JL: Porquê a ficção científica? O que te interessou explorar dentro e fora das convenções do género?
Carlos Amaral: Apesar de gostar muito do género, são poucos os filmes de ficção científica de que realmente gosto. A maior parte foca-se na tecnologia, às vezes com construções de mundos interessantes, mas ignoram temas mais complexos. E sendo um género caro de produzir, geralmente vem de Hollywood e com resultados que não passam do pop. Gosto da ideia de “poder espreitar o futuro” ou realidade alternativa, mas interessam-me acima de tudo as questões humanistas e a psicologia das personagens quando sujeitas a algum contexto que é uma idealização do que poderá ser o nosso futuro. É um exercício fascinante. Além disso, gosto muito da construção de um universo cinematográfico futurista, gosto de tecnologia, mas creio que não é isso que explorei. A tecnologia no meu filme é só um pretexto para colocar as personagens sozinhas num sítio onde não querem estar, à procura de um propósito existencial.
Esteticamente o filme é muito interessante. Qual foi a tua maior preocupação em termos de conceito visual e áudio?

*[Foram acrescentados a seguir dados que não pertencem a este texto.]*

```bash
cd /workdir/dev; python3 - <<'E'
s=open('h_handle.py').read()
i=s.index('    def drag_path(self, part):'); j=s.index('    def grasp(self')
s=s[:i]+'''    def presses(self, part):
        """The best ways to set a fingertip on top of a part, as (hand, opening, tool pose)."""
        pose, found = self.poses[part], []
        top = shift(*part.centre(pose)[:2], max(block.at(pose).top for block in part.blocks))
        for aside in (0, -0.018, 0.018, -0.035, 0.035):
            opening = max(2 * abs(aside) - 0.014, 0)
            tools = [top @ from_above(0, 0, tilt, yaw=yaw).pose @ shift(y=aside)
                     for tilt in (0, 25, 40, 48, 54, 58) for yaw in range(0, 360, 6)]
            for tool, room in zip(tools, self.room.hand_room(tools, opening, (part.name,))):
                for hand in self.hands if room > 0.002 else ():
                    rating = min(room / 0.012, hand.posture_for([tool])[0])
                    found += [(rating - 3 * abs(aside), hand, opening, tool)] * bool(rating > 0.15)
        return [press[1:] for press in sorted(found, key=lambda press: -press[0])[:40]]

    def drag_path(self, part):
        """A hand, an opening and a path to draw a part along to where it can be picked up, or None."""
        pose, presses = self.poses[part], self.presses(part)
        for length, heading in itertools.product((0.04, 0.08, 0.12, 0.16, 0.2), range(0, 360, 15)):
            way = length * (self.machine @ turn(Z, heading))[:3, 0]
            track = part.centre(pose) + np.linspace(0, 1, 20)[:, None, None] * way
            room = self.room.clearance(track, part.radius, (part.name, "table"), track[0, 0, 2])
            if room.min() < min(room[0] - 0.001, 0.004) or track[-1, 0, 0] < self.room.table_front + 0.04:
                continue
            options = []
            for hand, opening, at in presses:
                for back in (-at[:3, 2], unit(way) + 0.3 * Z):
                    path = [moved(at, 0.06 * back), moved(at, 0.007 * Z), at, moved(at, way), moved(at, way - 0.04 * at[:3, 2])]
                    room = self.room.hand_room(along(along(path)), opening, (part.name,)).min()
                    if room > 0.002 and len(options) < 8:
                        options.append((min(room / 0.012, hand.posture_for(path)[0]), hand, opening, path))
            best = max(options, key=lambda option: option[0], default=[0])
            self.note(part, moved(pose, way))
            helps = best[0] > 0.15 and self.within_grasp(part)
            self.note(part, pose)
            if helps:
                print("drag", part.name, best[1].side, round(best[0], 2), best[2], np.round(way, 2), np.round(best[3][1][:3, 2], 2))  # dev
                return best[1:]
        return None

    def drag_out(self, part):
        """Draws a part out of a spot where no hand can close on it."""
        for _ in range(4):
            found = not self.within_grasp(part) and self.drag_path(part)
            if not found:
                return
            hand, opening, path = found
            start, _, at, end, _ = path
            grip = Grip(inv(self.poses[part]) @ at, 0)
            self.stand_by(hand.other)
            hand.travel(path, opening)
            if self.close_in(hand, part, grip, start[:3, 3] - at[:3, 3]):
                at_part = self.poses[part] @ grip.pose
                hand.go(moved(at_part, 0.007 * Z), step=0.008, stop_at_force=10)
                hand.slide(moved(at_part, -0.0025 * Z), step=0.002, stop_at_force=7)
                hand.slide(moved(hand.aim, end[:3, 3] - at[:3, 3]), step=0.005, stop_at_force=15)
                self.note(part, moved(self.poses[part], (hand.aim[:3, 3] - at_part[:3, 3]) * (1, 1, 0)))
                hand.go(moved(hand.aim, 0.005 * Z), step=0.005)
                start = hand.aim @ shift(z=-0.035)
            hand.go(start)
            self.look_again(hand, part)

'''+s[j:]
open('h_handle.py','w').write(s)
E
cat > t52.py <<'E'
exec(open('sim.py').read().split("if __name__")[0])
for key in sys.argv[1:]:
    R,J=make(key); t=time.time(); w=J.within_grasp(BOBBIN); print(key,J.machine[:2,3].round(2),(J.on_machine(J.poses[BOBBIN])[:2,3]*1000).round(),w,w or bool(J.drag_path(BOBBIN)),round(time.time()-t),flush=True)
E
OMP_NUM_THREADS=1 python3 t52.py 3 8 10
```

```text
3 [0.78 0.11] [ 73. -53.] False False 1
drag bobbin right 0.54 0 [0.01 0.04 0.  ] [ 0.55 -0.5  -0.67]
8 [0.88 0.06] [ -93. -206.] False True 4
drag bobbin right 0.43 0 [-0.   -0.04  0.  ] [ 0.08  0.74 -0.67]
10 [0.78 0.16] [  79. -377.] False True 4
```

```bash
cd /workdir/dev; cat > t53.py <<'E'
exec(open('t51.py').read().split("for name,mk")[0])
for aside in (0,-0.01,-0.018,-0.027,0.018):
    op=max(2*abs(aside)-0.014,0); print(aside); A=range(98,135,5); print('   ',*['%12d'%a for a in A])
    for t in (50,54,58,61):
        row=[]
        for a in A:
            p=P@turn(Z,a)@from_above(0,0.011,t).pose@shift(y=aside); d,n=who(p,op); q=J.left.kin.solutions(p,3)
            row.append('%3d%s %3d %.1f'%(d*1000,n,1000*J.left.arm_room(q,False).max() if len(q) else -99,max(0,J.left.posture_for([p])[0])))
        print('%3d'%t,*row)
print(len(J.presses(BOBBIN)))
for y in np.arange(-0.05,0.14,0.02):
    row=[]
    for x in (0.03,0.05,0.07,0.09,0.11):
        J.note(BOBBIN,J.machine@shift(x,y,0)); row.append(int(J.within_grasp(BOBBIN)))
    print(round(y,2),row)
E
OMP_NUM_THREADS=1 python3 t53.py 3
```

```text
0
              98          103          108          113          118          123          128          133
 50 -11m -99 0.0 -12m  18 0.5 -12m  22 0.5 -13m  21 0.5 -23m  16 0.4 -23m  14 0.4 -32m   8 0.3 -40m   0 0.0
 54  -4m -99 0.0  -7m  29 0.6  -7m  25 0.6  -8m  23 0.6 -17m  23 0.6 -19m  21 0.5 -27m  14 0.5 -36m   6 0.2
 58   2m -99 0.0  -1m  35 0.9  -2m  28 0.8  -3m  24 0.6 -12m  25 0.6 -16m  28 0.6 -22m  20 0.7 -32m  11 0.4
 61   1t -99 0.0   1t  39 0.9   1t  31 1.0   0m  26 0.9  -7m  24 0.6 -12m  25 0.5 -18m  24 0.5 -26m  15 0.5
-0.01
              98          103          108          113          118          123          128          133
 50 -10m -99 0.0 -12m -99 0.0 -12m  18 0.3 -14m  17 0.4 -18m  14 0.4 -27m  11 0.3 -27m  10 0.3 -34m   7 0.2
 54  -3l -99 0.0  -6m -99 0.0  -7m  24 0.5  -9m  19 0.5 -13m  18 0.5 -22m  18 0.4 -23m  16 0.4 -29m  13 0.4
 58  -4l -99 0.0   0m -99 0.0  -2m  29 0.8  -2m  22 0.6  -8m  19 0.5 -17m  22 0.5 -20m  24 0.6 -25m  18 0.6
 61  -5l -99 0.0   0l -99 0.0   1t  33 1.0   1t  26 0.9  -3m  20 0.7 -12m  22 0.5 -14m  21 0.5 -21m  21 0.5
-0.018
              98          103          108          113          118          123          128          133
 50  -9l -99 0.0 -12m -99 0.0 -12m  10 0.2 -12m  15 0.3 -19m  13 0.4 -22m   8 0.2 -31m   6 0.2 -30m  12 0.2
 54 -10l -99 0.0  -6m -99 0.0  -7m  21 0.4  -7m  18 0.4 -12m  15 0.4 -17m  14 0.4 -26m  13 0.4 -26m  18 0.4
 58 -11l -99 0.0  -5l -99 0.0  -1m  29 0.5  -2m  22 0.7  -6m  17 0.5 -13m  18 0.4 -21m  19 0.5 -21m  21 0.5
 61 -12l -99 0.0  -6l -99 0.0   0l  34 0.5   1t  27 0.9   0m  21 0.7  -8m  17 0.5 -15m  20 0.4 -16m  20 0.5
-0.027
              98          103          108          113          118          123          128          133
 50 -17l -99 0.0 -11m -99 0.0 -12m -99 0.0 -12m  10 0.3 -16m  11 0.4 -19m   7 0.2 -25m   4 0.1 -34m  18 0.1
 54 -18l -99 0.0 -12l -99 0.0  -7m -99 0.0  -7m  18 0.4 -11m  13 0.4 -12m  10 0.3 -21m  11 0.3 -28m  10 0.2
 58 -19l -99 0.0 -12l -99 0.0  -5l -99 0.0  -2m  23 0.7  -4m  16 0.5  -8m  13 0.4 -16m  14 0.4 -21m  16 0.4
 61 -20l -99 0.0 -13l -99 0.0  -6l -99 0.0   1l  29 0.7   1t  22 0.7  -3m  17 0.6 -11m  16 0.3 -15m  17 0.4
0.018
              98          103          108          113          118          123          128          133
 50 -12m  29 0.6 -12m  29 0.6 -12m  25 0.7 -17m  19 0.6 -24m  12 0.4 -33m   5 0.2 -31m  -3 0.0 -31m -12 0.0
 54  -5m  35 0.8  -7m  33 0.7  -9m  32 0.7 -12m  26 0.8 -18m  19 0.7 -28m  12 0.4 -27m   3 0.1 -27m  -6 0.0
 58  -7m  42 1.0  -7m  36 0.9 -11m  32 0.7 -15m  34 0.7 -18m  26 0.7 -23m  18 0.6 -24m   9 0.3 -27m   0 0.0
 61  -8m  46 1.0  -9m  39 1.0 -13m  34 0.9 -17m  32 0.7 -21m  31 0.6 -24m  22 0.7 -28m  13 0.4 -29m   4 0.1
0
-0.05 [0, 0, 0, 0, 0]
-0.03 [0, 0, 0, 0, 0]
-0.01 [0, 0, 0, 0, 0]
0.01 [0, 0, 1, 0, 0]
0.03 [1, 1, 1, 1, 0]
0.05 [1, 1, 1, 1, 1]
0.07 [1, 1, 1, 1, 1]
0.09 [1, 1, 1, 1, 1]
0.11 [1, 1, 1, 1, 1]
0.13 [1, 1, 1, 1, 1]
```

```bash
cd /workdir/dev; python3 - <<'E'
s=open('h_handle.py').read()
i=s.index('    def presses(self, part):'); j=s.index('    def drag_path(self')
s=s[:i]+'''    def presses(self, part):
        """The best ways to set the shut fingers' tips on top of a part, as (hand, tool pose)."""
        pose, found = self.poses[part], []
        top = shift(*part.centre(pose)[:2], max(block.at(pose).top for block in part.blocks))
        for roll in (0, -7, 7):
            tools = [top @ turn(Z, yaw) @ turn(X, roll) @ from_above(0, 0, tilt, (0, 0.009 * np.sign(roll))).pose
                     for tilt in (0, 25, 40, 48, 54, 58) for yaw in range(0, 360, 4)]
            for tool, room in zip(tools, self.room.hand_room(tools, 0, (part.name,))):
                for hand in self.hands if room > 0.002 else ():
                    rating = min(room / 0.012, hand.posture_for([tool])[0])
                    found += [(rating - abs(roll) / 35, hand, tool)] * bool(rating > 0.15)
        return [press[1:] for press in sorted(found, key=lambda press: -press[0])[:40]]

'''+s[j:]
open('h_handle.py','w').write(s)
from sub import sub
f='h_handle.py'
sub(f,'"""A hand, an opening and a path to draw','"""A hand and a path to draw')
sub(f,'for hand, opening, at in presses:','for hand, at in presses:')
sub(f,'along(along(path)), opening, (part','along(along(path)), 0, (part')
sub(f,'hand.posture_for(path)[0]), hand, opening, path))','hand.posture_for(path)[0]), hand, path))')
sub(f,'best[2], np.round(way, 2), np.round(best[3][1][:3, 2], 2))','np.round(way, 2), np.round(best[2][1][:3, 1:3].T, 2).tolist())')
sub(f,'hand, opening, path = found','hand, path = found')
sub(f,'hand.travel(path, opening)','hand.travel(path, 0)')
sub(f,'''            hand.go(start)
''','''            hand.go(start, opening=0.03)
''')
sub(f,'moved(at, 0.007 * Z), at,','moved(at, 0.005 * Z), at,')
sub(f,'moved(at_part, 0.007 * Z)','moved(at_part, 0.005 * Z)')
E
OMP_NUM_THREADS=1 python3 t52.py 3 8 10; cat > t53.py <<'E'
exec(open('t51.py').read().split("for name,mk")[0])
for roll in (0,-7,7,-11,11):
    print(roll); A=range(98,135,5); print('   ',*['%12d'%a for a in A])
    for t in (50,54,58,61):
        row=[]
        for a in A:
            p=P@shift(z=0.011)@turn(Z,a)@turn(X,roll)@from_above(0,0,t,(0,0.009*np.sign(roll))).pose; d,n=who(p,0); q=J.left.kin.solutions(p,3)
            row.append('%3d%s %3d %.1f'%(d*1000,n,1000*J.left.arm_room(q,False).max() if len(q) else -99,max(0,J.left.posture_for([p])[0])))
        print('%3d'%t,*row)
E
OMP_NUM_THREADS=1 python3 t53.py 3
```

Adoro cinematografia, adoro filmes visuais e adoro quando a banda sonora consegue elevar uma cena acima do que ela tenta contar. Também gosto de filmes realistas, carregados de drama, mas quando imaginei o Mar Infinito, há 10 anos, creio que ainda não tinha maturidade para abordar drama contemporâneo. Portanto a ideia sempre foi fazer um filme visual, com uma narrativa não linear, que passasse como um sonho e que pudesse ser pensado na montagem. Muitas das escolhas estéticas são fruto das condições de produção cruzadas com as ideias do filme: sabia que teria pouco tempo para filmar, por isso trabalhamos a partir de master shots com toda a cena e só cortamos quando era estritamente necessário. Isto não só permitia dar mais espaço ao plano, ajudando à noção de vazio como me deu oportunidade a mim, como artista de VFX, de adicionar e retirar elementos nestes planos que pontuaram a história com pequenos elementos sci-fi, tentando nunca me perder no excesso. A música foi composta pelo Miguel Santos, que conseguiu criar ambiências que por vezes comunicam melhor que os diálogos. O trabalho de áudio foi muito suportado pela música, somando o desafio de recriar uma cidade vazia, mesmo um outro planeta.
Abordas uma realidade distópica, à mercê de muitas metáforas. Inspiraste-te especificamente em alguns autores?
Este filme é em parte sobre emigrar, não para sobreviver, mas para encontrar um objetivo. Inspirei-me nas dezenas de amigos que vi partir desde 2008, não porque estivessem em perigo, ou risco de não sobreviver, mas porque simplesmente não viam futuro em Portugal e acreditavam que esse futuro poderia estar fora — o que creio ter sido verdade para alguns, mas não para muitos. Carl Sagan é uma inspiração óbvia, dado que ele era um sonhador, o título é tirado de uma frase dele… No entanto ele era otimista, eu não sou. Creio que o filme que mais me inspirou pouco tem a ver com o meu, mas quando vi o Upstream Color (Cores do destino), de Shane Carruth, percebi como iria fazer este filme. É também um filme que aborda algo que se passa dentro das personagens e ignora a tecnologia e o enredo em favor de uma forte poética visual, metafórica. No meu filme a água é a maior metáfora, é o início da vida, é dentro dela que sonham, é da água que ele tem medo, mas é na água que viaja, é o que cobre o planeta para onde deseja ir. Portanto é simultaneamente o objeto de desejo e o que impede de chegar onde quer.